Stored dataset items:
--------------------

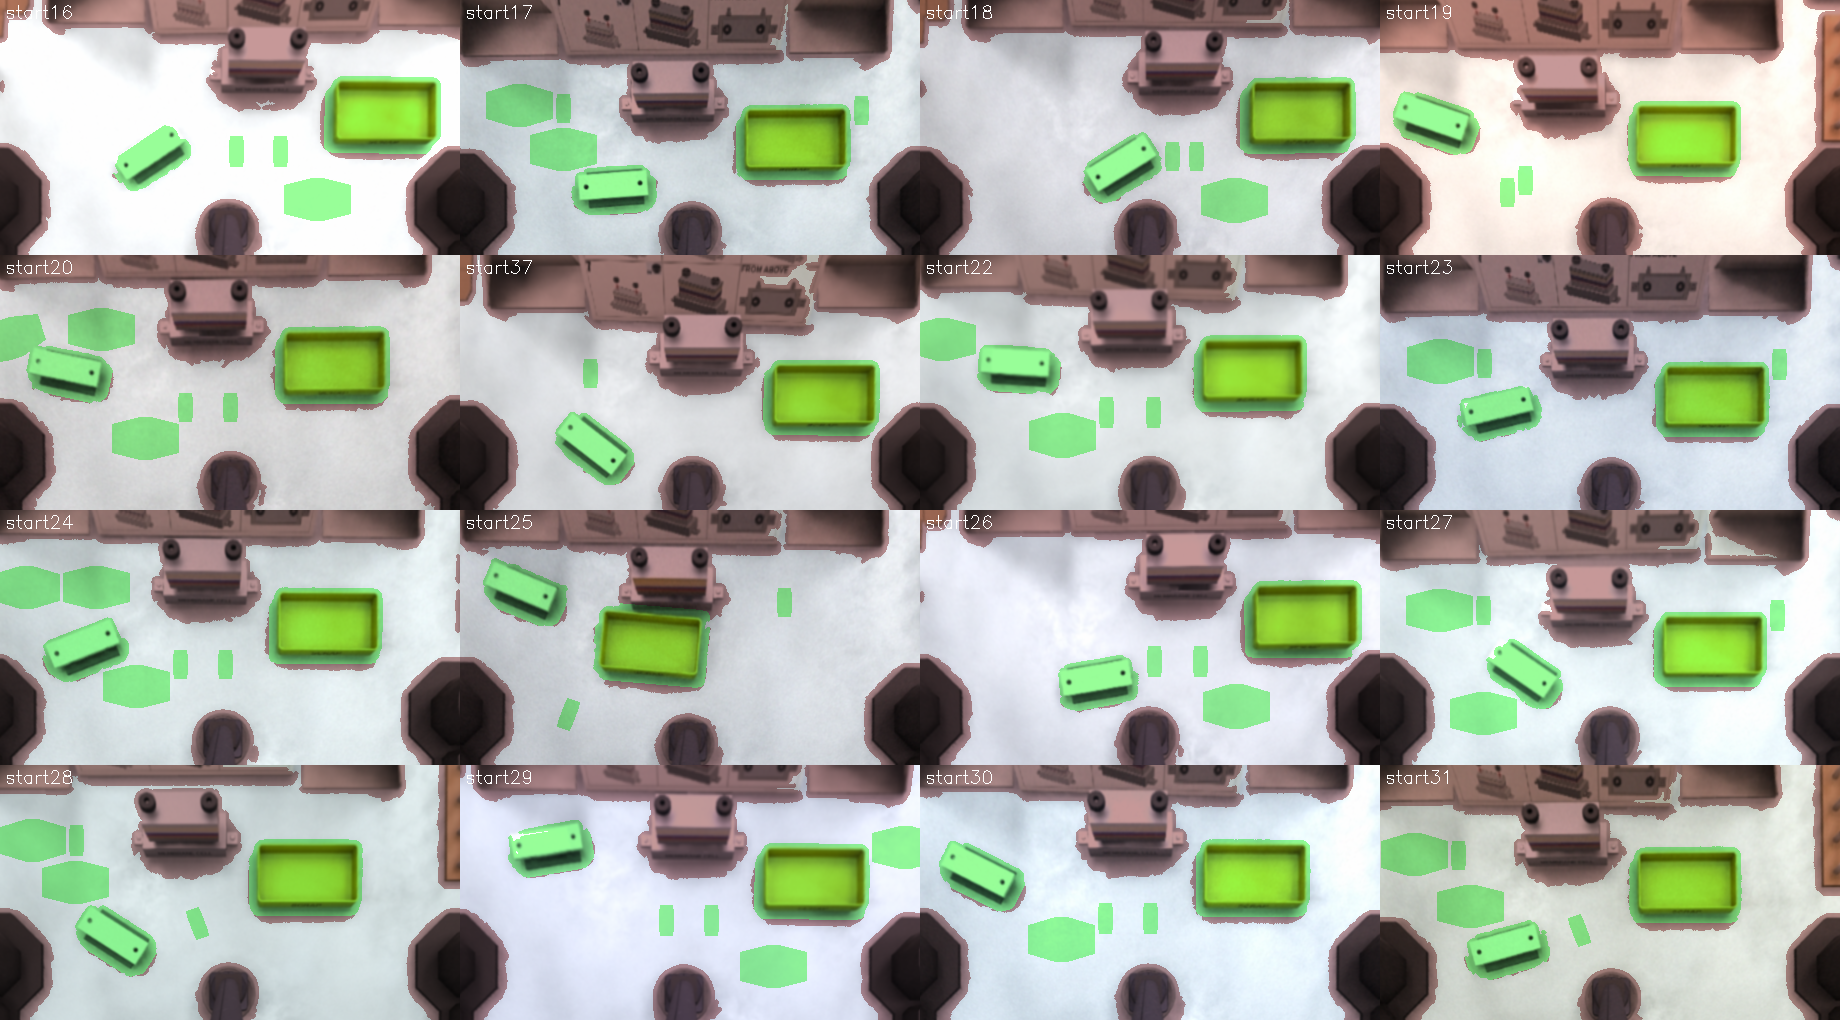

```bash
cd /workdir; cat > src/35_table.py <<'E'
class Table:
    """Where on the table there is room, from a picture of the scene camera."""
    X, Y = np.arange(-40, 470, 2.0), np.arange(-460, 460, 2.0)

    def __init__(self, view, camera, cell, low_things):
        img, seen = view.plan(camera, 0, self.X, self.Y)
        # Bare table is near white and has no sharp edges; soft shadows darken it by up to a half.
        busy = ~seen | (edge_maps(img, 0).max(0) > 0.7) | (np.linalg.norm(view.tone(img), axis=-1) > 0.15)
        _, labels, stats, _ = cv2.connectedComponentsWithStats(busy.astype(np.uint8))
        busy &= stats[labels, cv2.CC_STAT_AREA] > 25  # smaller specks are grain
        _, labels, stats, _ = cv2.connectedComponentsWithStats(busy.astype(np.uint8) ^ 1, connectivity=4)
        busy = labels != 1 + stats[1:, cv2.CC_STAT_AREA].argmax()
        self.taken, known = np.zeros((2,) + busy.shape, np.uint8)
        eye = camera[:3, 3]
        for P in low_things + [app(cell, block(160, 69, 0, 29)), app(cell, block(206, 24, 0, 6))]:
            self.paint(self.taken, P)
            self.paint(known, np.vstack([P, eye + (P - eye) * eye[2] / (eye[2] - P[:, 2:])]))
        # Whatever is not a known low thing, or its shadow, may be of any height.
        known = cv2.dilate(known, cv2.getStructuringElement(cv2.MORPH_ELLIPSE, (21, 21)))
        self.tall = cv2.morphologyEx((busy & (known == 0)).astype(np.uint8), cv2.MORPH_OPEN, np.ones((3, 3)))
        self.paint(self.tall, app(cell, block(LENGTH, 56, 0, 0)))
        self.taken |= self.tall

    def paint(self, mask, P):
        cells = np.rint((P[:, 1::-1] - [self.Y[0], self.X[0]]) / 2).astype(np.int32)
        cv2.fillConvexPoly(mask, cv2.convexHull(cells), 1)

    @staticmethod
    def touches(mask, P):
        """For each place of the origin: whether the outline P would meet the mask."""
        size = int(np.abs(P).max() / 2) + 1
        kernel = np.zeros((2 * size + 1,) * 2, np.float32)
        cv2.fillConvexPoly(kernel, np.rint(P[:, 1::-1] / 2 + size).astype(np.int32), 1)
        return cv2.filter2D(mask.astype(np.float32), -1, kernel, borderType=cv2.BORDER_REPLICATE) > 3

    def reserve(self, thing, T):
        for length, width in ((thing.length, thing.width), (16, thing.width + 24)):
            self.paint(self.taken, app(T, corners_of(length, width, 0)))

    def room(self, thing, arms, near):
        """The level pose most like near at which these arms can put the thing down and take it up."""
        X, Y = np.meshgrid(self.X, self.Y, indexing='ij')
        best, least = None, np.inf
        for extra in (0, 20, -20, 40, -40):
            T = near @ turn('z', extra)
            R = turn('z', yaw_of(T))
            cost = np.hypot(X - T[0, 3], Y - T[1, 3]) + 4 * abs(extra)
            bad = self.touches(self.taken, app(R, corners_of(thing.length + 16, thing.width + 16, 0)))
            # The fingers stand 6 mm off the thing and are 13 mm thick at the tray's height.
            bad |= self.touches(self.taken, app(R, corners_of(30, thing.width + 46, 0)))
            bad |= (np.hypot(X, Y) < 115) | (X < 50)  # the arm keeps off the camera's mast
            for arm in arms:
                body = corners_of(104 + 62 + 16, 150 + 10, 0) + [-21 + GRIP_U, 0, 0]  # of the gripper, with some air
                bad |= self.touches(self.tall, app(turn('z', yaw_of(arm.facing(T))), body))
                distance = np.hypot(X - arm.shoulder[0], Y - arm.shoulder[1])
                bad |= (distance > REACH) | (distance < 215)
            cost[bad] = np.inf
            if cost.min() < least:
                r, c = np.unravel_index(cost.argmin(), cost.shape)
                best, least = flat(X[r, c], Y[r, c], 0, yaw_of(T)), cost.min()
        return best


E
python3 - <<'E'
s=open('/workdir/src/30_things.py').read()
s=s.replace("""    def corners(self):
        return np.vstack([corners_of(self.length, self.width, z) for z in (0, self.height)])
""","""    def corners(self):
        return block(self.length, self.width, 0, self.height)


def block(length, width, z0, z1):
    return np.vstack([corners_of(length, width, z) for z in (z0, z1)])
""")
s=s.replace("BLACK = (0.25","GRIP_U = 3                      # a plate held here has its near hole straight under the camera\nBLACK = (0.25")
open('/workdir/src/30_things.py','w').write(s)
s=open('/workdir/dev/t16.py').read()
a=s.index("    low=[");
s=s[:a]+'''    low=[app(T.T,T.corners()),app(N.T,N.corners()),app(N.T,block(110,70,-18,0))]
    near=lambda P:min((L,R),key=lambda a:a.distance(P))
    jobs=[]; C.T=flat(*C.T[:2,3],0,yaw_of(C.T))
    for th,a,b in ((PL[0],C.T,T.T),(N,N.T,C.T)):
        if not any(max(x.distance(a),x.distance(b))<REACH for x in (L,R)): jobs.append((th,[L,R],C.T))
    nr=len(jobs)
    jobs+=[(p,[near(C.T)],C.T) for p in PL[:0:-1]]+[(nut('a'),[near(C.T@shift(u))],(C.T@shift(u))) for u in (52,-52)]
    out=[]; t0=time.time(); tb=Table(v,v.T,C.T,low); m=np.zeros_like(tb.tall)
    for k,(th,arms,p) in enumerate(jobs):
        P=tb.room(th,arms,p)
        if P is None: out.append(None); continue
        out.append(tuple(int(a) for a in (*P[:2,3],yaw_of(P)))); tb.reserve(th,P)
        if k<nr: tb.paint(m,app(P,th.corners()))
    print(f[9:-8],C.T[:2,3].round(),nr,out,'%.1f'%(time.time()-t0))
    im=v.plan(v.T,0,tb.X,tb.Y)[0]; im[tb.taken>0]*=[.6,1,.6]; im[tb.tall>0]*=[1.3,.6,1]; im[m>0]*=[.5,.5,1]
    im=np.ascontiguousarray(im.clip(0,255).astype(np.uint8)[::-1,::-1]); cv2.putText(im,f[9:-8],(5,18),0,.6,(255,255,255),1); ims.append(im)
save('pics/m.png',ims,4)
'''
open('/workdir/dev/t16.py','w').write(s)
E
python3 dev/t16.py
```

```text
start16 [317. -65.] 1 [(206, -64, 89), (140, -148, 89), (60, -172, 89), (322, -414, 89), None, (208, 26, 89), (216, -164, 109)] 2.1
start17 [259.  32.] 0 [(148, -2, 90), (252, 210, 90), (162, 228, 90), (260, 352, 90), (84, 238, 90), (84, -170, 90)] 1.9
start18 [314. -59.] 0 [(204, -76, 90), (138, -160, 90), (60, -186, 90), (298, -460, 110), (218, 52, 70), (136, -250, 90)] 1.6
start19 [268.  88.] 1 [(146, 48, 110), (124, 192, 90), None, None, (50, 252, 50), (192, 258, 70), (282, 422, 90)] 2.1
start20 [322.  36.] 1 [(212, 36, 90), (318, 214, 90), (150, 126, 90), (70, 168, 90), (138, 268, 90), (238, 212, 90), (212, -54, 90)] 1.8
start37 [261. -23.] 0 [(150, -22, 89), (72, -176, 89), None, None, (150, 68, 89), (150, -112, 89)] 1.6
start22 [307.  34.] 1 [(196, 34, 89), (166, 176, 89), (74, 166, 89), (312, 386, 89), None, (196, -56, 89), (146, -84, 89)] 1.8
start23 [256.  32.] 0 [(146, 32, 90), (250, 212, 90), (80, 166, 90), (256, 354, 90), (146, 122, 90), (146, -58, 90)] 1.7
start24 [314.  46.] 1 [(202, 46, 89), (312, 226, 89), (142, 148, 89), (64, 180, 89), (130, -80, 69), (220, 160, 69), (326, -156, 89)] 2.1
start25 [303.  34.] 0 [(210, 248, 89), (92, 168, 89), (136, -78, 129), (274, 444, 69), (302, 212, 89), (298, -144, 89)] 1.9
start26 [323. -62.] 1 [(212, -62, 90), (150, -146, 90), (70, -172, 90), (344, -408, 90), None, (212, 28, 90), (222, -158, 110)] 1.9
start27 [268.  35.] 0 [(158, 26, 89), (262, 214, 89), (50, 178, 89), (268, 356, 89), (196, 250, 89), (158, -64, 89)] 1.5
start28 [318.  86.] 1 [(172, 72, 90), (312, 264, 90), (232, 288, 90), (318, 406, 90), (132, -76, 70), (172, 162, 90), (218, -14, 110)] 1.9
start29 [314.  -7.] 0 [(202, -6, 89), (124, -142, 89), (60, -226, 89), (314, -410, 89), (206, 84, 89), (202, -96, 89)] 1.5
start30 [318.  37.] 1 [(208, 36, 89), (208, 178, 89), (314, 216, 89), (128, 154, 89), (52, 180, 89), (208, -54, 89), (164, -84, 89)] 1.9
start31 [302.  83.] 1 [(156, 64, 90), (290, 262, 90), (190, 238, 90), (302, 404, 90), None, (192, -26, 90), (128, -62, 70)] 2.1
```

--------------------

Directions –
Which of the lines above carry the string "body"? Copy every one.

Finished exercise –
                body = corners_of(104 + 62 + 16, 150 + 10, 0) + [-21 + GRIP_U, 0, 0]  # of the gripper, with some air
                bad |= self.touches(self.tall, app(turn('z', yaw_of(arm.facing(T))), body))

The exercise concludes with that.